Opponents of school choice counter with the 2004 Supreme Court decision in Locke v. Davey, which prevented government-funded scholarships from going to students majoring in “devotional theology.” However, while some courts, such as the 8th U.S. Circuit Court of Appeals, have construed the Locke case broadly to support the constitutionality of Blaine Amendments, others have read Locke much more narrowly.

The 10th Circuit, in Colorado Christian University v.
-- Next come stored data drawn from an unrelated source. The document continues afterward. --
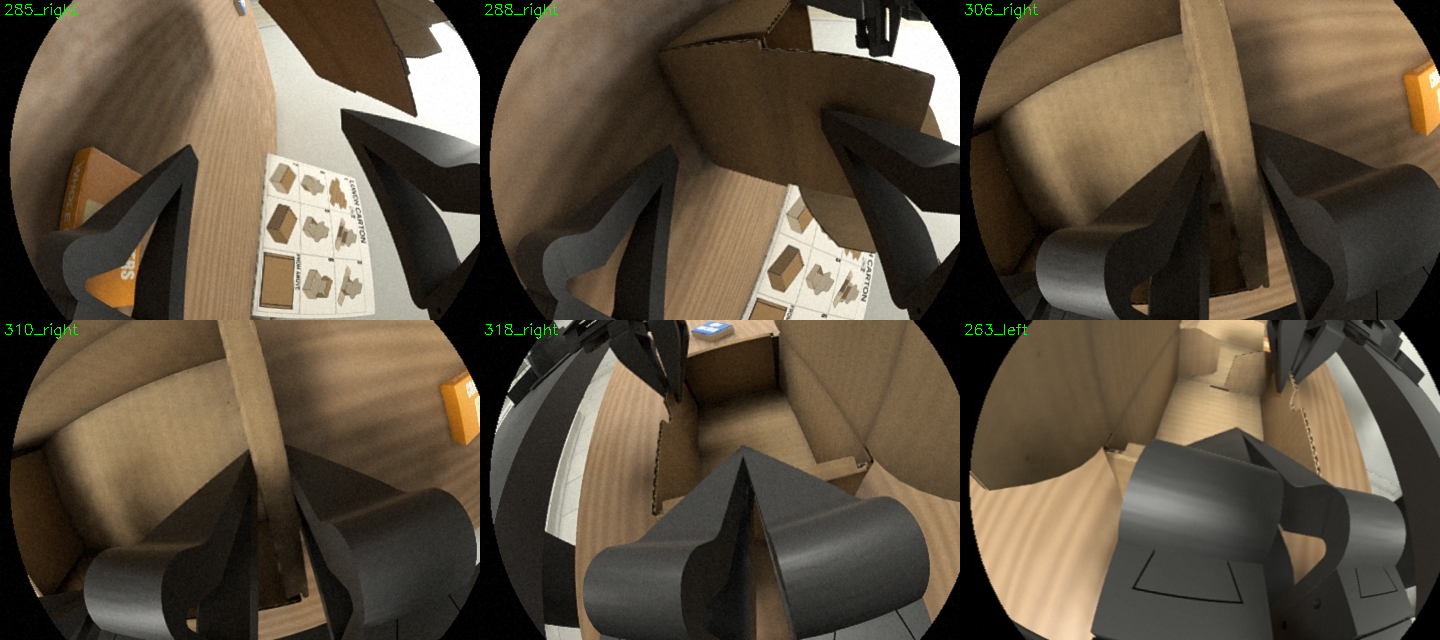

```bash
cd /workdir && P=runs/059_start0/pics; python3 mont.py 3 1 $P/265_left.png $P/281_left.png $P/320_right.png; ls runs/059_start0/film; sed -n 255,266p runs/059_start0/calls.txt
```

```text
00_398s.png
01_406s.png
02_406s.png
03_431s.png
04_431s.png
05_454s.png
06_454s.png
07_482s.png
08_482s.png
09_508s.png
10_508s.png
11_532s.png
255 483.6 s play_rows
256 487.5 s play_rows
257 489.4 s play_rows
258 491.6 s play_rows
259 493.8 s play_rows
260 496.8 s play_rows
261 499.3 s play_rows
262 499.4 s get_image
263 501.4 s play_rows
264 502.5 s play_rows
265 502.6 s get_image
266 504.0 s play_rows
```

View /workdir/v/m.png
Weaver, said that Locke “suggests, even if it does not hold, that the State’s latitude to discriminate against religion … does not extend to the wholesale exclusion of religious institutions and their students from otherwise neutral and generally available government support.”

It is partly this disagreement among the lower federal courts on Locke that likely prompted the Supreme Court to hear Trinity Lutheran and perhaps rule on the question of Blaine Amendments once and for all. As the Institute for Justice notes, “The court’s answer to the question could bear on the federal constitutional rights of the 1.3 million student currently participating in school-choice programs throughout the country.”

In addition, if the court overturns state Blaine Amendments, or even narrowed their application, it would open the door for school-choice efforts in states like California where home-grown Blaine Amendments have acted as disincentives for legislative and ballot-measure activity.

Ultimately, the Blaine Amendments are incompatible with America’s concept of equality. Prior to his recent appointment as a justice of the Arizona Supreme Court, attorney Clint Bolick said it best when he urged the Supreme Court to strike down Blaine Amendments “to vindicate our nation’s sacred promise of equal educational opportunities.”

Nothing contained in this blog is to be construed as necessarily reflecting the views of the Pacific Research Institute or as an attempt to thwart or aid the passage of any legislation.